While the experimental setup enables transversal force measurement, this data is not the main focus of the study. The friction of fibres compressed by a forming tool in a sheared 3D composite is very complex and its investigation should be approached in stages. Firstly, the measurement of contact area between the fabric and tool using the rig presented in this paper gives access to information about local fibre deformations and movements close to the surface. This real contact area allows calculation of the real contact pressure which can form the basis for accurate micromechanical modelling of fabric deformation in the forming processes. Then, the contact between fibres and bundles inside the fabric will need to be investigated, since an accurate fabric forming model would need an understanding of both tool/fabric and bundle/bundle contacts at the microscopic scale.

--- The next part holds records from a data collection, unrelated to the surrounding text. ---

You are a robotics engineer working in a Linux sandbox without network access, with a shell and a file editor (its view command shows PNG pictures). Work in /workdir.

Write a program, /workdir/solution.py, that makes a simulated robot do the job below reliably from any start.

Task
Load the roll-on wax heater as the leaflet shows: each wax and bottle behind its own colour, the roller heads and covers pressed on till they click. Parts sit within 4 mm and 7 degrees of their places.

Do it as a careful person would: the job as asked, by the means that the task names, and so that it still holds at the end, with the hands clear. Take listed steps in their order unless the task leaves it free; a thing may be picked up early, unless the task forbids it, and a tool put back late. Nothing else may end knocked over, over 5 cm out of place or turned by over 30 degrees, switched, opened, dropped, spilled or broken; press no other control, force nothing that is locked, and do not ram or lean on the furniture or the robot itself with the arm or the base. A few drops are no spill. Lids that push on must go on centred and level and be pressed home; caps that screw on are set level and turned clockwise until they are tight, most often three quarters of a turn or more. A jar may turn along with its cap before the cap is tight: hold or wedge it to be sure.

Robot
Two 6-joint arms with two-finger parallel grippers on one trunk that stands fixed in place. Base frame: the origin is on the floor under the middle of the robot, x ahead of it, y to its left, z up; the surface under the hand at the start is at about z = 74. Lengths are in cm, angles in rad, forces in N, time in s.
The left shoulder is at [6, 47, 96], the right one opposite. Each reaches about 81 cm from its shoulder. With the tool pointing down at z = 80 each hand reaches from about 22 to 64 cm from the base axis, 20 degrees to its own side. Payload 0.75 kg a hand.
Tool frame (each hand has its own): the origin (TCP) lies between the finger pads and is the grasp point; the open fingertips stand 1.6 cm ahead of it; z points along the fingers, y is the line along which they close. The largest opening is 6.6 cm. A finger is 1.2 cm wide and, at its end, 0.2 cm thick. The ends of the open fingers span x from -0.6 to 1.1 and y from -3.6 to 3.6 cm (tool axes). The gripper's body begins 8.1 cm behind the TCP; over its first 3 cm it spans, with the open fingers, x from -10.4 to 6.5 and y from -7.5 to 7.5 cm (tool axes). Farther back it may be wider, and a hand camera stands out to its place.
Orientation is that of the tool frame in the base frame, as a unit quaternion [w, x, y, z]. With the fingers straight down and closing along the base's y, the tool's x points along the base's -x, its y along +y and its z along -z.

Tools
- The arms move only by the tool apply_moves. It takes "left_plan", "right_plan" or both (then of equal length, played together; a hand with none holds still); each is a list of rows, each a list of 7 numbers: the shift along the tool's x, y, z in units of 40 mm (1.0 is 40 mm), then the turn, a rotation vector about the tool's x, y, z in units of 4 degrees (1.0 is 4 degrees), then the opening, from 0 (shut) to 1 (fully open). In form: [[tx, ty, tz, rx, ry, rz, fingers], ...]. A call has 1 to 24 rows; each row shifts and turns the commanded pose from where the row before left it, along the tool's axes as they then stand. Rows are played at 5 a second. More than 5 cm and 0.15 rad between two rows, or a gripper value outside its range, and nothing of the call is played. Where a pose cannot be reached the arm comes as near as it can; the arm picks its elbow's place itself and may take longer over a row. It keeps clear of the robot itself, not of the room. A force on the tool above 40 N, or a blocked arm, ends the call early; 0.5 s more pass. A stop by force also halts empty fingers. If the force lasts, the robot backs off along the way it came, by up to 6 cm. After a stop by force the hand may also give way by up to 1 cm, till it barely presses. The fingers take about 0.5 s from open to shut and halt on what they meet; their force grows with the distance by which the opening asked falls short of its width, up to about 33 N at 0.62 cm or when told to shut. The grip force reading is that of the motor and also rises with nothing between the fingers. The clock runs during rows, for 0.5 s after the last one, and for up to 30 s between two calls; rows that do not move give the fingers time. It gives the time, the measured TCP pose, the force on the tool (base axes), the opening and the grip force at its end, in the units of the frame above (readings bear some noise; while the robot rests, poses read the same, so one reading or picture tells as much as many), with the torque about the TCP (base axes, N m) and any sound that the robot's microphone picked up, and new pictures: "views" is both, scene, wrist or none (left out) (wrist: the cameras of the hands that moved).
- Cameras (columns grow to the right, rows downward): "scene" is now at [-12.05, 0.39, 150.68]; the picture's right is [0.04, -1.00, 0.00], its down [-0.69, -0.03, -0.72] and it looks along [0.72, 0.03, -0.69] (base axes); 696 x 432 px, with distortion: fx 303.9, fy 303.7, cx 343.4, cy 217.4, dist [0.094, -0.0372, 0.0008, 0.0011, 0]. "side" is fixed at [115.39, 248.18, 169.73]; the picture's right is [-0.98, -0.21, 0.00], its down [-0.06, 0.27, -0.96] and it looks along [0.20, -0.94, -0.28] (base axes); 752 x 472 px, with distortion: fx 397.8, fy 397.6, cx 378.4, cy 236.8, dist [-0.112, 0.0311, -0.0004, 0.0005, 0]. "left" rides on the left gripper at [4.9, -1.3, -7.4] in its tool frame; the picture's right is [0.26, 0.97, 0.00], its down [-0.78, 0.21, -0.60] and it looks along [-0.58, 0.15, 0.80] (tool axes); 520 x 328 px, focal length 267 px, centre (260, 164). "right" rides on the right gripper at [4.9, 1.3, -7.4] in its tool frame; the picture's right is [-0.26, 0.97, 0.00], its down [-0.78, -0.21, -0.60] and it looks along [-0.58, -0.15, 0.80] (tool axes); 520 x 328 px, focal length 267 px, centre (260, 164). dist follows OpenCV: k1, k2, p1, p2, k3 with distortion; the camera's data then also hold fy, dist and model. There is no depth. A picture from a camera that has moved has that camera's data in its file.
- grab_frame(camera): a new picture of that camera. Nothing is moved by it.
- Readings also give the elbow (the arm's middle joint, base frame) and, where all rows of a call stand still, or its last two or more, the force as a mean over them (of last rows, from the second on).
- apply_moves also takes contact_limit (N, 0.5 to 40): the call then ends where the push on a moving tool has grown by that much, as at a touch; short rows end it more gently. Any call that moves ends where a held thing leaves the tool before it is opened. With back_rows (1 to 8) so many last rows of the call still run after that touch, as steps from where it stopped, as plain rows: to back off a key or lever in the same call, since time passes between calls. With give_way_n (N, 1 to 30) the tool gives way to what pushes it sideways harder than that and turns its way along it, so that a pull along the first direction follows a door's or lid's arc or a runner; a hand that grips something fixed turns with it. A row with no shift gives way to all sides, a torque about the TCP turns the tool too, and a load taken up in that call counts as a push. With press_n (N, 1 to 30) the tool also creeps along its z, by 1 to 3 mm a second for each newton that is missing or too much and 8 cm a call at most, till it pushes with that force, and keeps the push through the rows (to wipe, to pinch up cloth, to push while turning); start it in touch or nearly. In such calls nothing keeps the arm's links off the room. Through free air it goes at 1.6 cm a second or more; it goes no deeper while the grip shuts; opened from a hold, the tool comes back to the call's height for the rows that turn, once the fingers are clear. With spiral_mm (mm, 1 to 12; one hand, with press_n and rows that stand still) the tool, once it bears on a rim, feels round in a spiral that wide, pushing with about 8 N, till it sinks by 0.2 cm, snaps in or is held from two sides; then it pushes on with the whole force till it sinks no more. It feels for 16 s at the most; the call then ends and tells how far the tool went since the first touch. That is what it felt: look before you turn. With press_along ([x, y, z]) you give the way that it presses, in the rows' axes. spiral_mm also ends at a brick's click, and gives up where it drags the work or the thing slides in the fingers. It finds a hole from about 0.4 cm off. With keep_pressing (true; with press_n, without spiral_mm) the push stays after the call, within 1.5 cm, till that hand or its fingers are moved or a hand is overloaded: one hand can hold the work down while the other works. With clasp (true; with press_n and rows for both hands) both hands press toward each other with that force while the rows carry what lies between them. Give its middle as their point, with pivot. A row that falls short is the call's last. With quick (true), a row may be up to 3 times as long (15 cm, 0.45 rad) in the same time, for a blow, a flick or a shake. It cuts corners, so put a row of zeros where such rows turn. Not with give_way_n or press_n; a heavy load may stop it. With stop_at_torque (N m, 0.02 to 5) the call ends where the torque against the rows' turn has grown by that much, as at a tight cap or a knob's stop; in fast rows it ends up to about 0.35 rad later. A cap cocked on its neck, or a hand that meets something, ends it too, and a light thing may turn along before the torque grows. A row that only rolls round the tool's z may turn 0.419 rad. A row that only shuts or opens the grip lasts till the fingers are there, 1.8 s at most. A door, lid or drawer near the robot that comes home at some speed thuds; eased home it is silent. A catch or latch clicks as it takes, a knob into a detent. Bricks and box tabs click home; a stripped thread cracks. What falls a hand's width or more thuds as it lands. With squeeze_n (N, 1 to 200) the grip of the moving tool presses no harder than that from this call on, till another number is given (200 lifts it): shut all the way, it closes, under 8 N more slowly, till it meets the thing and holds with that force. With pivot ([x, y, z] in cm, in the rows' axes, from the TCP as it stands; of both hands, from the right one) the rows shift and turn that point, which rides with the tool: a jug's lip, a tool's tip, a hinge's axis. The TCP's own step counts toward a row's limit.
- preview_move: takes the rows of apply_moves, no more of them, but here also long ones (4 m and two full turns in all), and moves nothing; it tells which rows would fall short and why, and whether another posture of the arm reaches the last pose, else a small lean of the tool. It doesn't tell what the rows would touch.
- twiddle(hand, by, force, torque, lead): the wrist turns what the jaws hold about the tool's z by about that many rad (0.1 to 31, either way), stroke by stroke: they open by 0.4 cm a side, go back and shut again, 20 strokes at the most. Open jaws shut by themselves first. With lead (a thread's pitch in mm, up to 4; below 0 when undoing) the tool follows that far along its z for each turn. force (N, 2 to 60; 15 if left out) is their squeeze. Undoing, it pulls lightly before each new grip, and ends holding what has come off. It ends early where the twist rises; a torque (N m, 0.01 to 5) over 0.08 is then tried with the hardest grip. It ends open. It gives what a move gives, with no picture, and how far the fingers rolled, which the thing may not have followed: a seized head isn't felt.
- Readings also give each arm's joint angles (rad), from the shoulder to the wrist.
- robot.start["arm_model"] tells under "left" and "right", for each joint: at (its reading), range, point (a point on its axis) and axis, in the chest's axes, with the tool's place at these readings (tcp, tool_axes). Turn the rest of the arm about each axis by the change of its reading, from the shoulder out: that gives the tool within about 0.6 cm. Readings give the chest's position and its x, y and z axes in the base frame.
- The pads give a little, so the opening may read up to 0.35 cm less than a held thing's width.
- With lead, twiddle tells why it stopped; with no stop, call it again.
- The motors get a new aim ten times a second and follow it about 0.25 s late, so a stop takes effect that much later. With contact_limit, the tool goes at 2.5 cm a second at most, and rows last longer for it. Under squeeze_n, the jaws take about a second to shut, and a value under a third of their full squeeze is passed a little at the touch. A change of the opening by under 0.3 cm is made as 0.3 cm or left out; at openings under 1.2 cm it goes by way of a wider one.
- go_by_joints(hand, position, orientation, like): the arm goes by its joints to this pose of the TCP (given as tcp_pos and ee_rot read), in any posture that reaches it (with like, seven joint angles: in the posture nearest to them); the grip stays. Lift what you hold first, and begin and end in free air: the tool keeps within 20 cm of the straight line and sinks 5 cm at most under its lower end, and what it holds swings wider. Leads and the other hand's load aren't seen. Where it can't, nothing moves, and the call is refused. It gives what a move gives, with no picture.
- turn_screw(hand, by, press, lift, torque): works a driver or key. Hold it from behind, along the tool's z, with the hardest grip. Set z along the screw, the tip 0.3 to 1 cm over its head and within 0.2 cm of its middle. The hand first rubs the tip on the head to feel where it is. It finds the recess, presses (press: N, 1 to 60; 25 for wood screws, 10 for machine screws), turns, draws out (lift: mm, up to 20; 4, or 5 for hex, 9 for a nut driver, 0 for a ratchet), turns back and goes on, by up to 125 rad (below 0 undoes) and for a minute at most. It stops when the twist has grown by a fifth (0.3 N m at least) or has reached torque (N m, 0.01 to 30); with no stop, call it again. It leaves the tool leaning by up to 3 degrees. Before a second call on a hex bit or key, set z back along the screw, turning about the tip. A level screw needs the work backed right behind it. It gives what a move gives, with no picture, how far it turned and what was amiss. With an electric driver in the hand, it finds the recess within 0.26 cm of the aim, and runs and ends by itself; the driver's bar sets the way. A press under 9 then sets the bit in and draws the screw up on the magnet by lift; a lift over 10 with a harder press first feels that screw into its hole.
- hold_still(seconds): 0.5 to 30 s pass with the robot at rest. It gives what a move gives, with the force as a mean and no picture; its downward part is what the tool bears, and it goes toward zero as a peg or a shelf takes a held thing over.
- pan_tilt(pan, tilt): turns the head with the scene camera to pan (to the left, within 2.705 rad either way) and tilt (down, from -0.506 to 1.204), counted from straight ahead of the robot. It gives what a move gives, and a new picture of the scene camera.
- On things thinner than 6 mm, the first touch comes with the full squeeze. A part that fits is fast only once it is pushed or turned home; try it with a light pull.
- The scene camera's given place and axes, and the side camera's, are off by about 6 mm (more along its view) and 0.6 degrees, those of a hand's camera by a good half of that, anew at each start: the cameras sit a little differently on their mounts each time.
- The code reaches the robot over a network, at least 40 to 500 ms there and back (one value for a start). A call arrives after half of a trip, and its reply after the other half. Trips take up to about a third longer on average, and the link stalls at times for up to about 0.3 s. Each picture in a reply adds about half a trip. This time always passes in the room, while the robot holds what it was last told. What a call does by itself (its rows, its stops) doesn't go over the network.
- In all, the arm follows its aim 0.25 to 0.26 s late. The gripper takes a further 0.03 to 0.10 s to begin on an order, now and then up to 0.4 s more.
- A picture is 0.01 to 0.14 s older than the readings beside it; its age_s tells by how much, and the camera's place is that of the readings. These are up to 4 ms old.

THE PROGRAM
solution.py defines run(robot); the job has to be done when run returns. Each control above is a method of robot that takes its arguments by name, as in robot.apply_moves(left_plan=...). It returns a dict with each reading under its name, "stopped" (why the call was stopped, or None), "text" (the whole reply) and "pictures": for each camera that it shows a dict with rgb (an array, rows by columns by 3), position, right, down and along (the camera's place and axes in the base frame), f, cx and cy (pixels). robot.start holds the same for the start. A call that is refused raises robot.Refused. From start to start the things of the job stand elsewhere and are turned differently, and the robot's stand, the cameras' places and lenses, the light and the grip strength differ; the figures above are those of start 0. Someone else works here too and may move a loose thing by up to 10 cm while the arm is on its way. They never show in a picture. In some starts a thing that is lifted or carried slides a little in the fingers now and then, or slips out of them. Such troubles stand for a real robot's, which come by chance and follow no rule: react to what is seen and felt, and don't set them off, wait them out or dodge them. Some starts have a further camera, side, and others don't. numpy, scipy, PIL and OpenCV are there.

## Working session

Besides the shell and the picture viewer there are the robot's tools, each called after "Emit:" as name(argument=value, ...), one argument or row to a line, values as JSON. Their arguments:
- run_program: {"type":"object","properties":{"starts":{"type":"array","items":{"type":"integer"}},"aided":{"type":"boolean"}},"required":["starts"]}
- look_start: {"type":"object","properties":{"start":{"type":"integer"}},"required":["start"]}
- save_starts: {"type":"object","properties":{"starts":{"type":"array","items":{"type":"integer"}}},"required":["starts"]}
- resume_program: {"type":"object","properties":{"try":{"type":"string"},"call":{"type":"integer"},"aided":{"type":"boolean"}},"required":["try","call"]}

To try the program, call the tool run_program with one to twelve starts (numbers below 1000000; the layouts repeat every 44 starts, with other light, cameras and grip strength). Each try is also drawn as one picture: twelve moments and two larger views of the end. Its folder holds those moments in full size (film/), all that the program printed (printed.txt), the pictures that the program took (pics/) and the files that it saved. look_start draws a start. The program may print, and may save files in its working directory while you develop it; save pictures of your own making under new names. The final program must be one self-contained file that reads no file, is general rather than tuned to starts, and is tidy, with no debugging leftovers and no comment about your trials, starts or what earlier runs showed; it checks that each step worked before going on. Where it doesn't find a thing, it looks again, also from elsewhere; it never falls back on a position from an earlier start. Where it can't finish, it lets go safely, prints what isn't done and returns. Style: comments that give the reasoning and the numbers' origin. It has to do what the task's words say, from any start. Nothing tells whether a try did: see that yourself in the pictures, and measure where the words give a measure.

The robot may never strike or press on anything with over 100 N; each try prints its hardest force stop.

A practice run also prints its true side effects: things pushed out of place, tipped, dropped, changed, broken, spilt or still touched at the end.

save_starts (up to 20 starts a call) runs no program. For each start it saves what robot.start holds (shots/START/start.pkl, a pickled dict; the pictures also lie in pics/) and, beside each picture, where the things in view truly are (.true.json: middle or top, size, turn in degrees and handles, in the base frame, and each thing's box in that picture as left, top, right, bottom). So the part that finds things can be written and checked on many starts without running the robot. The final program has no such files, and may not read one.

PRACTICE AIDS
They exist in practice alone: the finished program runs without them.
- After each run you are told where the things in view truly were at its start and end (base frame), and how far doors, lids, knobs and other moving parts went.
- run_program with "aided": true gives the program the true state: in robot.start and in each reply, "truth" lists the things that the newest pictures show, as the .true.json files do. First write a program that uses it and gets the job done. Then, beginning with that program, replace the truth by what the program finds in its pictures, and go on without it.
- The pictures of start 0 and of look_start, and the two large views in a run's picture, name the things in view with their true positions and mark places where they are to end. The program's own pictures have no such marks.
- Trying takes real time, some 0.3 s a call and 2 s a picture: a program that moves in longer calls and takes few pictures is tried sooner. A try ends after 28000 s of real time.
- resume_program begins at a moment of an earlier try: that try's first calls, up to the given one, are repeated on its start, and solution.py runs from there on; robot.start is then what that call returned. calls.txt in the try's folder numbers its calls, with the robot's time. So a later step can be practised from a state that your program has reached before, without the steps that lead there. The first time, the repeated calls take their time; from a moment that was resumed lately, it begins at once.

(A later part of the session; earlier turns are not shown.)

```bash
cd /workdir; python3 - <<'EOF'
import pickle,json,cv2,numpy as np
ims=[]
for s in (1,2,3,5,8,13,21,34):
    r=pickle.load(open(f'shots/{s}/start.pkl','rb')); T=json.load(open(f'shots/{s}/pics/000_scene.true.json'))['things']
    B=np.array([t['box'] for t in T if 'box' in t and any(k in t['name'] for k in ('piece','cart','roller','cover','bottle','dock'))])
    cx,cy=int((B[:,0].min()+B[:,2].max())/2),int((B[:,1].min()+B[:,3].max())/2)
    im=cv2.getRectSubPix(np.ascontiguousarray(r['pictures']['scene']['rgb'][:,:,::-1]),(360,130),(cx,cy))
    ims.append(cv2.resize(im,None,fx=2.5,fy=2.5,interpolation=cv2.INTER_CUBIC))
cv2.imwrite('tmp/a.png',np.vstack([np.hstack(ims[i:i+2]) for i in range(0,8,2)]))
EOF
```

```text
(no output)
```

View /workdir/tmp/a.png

Conclusions and Future Work

The novel experimental rig and methods presented in this paper allow for the first time the observation of the true contact area between carbon fibre fabric and a smooth tool. The methods have been successfully validated on a twill carbon fabric. An optical coating of optimized thickness on the compressing glass plates allows observation of the carbon fabric/glass contacts at the microscopic level. A set of image analysis algorithms has been developed to provide automated detection of individual fibre contacts in the microscopic images and measurement of their length and orientation. In conjunction with the observations, the mechanical loading provided by the rig applies shear deformation to the gauge section of the fabric in the range of shear angles relevant to fabric forming processes. This shear of the fabric might be expected to change the contact conditions and hence the tribology of the contact.

The measured dependence of the applied transverse force on the shear angle follows a similar trend to those seen to traditional shear experiments using the picture frame or bias extension tests. However, the interpretation of the measured forces is less obvious. The addition of a normal compression load on the fabric creates additional friction forces between bundles within the fabric and between the fabric and the compressing plate which contribute to the measured force. With the focus of the rig on observation of the microscopic contact, issues over interpretation of the measured forces is not seen as a critical limitation, although further work would be needed to use the rig to derive useful friction measurements.